FOR a number of years now, we have been hearing a story from the government about how it has turned the country around from the position it was in back in 2013. The economy has started to grow, we are told, and foreign investors around the world are taking note. The stock market has climbed to record highs, as have foreign exchange reserves. The currency is stable, shopping malls are full, auto sales are soaring, the import of consumer items is rising, a house-building boom is sweeping the country and the return of prosperity is visible to the naked eye. Besides the larger economy, another turnaround story has been circulating regarding the power sector. Compared to the situation in 2013, the naked eye can see that load-shedding is down and follows a schedule. Bills are not spiralling out of control, even if the consumers have yet to witness the benefits of the rapid fall in oil prices in the power bills.
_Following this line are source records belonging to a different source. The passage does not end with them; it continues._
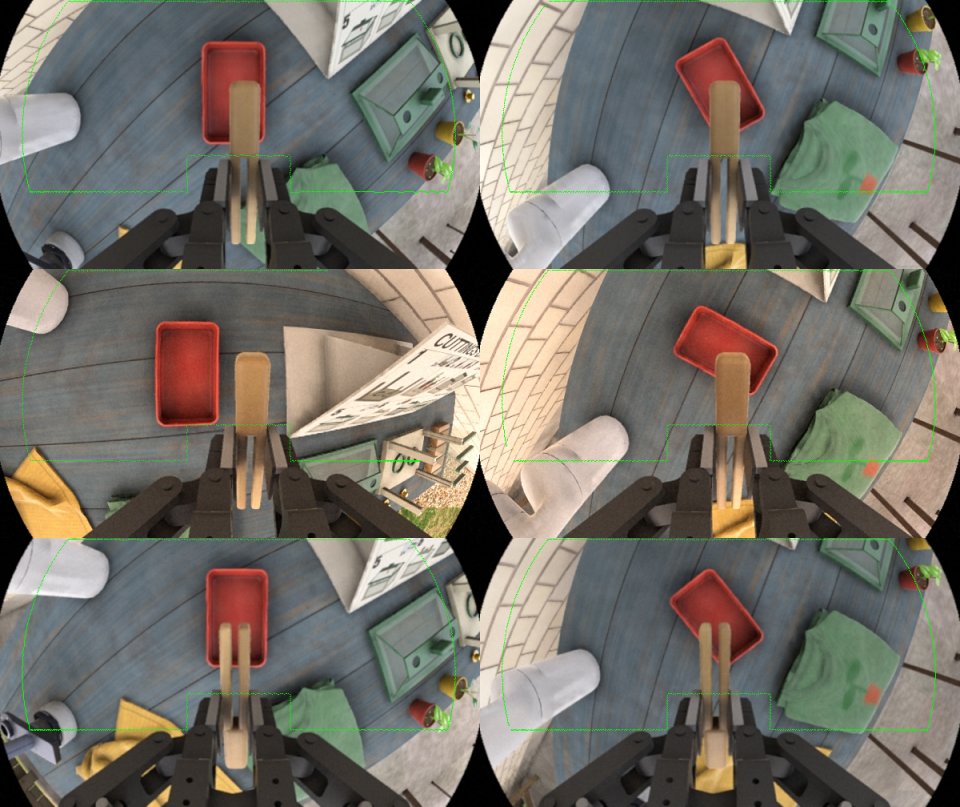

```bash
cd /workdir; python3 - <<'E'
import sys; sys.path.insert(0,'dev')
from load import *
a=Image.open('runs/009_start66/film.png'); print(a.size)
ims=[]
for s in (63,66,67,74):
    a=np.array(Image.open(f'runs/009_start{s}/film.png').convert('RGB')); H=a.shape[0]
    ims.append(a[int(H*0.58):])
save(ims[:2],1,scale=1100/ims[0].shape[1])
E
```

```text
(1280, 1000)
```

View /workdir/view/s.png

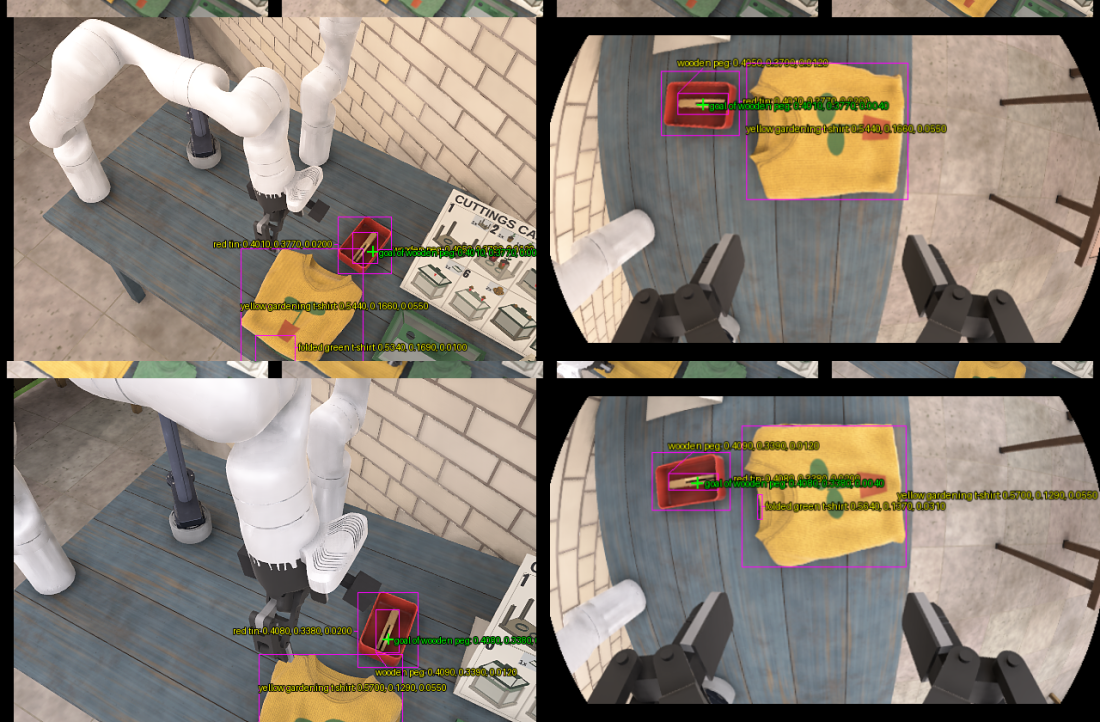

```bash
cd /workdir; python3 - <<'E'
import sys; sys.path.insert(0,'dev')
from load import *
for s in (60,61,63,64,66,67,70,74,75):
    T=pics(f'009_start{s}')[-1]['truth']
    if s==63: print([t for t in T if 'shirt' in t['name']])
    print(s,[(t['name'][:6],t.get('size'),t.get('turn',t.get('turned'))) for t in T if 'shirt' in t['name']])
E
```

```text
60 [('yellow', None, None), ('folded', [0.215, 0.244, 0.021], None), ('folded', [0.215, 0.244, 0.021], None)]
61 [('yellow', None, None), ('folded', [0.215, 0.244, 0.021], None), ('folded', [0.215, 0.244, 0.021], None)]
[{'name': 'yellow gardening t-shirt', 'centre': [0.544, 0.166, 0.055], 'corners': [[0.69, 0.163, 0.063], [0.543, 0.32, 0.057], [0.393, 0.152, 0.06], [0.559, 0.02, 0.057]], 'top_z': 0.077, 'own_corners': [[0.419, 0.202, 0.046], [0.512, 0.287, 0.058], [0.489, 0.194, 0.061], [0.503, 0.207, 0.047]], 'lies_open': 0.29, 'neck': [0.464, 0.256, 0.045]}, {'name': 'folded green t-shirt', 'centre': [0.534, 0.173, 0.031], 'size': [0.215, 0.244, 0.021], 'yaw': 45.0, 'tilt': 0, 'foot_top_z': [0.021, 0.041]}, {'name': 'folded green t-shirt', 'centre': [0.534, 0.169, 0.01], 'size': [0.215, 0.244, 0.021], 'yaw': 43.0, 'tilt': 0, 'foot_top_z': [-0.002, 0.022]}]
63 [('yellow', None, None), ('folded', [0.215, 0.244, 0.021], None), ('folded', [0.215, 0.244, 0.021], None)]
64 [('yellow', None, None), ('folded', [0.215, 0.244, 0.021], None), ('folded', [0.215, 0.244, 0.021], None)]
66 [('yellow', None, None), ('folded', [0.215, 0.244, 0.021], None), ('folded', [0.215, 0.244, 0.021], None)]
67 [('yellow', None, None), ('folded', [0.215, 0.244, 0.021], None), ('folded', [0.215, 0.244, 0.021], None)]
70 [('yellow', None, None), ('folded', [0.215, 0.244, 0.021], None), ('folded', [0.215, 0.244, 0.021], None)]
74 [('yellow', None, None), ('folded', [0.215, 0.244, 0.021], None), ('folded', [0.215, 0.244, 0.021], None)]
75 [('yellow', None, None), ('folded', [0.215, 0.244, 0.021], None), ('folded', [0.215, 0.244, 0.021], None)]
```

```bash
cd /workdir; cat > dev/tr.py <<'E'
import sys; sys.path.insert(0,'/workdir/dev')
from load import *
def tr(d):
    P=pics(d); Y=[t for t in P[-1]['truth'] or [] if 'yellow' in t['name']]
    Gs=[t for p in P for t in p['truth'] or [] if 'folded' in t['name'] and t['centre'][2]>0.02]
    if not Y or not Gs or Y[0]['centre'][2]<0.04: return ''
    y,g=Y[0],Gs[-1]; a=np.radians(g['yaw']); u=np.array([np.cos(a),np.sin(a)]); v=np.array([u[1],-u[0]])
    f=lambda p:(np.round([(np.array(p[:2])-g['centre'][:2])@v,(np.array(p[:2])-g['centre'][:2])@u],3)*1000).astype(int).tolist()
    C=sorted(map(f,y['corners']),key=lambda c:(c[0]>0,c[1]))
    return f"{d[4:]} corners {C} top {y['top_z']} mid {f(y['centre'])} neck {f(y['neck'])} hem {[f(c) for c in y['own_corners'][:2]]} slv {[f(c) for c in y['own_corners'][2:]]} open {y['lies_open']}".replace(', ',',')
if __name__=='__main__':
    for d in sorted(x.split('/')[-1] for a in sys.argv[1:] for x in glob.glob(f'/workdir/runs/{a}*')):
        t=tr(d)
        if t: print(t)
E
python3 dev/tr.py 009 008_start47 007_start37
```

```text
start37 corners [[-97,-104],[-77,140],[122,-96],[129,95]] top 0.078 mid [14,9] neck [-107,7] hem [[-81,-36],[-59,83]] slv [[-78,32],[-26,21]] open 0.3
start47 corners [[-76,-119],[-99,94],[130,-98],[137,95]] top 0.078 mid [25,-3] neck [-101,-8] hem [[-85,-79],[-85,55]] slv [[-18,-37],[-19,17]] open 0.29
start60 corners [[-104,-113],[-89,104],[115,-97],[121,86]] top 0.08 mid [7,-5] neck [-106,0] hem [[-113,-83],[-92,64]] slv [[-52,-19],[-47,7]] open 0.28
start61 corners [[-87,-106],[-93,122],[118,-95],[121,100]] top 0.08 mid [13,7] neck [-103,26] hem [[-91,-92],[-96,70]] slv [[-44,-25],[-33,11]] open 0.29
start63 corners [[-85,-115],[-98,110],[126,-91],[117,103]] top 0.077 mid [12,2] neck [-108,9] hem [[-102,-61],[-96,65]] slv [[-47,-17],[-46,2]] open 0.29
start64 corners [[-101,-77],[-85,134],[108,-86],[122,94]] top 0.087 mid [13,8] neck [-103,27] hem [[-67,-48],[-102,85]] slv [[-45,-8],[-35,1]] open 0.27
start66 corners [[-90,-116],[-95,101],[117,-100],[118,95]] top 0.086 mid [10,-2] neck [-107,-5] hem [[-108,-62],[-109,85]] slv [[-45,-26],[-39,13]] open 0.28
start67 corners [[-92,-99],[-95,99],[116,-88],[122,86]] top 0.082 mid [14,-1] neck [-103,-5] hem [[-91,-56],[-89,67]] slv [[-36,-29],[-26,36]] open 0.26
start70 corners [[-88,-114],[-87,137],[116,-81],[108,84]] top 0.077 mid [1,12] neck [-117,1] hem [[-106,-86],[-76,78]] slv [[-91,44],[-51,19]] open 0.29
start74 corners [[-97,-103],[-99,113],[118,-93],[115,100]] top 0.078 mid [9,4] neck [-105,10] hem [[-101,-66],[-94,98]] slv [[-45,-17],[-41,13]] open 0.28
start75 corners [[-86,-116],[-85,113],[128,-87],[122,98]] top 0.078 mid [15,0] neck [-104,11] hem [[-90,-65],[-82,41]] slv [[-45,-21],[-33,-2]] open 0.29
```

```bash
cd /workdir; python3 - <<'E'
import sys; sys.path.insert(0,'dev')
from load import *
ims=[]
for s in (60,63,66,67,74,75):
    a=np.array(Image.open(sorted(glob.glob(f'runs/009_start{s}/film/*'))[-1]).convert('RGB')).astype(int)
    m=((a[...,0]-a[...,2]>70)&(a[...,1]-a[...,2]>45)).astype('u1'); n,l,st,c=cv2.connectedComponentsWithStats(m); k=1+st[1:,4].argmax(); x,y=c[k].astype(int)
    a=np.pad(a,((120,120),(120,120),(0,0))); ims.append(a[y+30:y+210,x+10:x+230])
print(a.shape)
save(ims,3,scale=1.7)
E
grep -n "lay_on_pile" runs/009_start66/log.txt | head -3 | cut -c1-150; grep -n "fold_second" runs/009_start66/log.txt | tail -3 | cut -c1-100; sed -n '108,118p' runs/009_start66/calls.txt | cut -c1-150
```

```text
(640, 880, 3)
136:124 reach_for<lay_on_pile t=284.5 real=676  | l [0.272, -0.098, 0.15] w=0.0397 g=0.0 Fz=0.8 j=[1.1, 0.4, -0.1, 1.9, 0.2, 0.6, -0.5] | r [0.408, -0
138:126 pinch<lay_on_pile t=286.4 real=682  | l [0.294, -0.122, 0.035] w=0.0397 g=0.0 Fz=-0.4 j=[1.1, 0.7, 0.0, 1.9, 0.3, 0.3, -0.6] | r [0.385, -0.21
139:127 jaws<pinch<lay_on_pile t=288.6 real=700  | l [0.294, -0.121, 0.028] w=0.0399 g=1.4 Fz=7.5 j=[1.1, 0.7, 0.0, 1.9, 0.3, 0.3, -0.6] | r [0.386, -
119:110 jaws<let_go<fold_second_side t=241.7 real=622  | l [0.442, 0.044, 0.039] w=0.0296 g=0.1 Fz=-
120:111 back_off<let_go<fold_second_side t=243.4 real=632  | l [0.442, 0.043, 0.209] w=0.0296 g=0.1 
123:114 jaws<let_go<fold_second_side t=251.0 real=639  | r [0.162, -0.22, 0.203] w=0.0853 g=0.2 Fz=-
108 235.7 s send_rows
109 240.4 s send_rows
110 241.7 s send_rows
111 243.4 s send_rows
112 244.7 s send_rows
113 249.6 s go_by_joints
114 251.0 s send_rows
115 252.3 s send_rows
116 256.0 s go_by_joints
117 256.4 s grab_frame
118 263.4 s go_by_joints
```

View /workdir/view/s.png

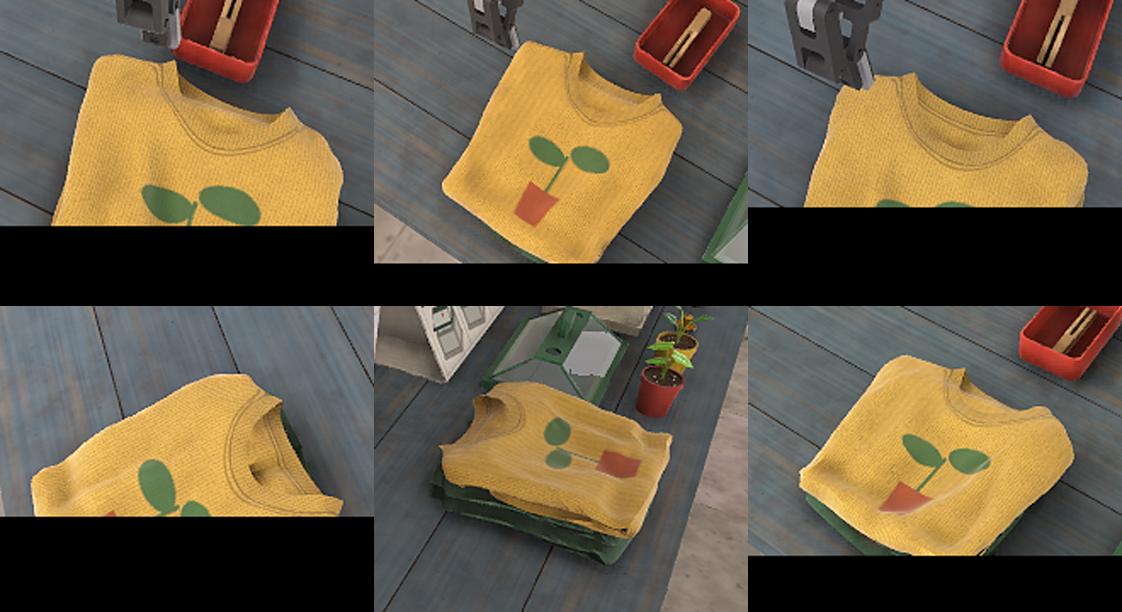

But the naked eye is often deceived. Evidence is mounting that the stories of a turnaround being told in both areas — the economy and the power sector — may not be built on durable foundations. For the power sector, the latest report by a German bank, KfW, points out that the increase in the supply of electricity since 2013 owes itself more to additional capacity than generation efficiency. In fact, some evidence suggests a decline in generation efficiency of the major public-sector power plants. The circular debt is back in the news, with the independent power producers once again taking out advertisements threatening to invoke their sovereign guarantees if the accumulated amount of Rs414bn in payments due to them is not released soon.

The visible improvement in the power sector may well owe itself to contingent factors. The price of oil has plummeted since this government assumed office, which has helped the liquidity position of the power sector. Recoveries, too, have improved. But how much of this is due to the highly controversial loss-based recovery plan implemented across the country since late 2013? New capacity is being added in large quantity and the power sector is probably seeing one of its largest spurts of investment ever, but will the power produced by the new investments be affordable, or will it lock us into a high-cost growth path once again like the IPPs of the late 1990s did? The findings of the report by KfW perhaps scratch the surface of what all needs to be known before we can buy into the claims of a turnaround in the power sector. It would, indeed, help if the government brought greater transparency to the sector’s governance by regularly releasing operational and financial data so that an informed decision on the future prospects of the sector can be made.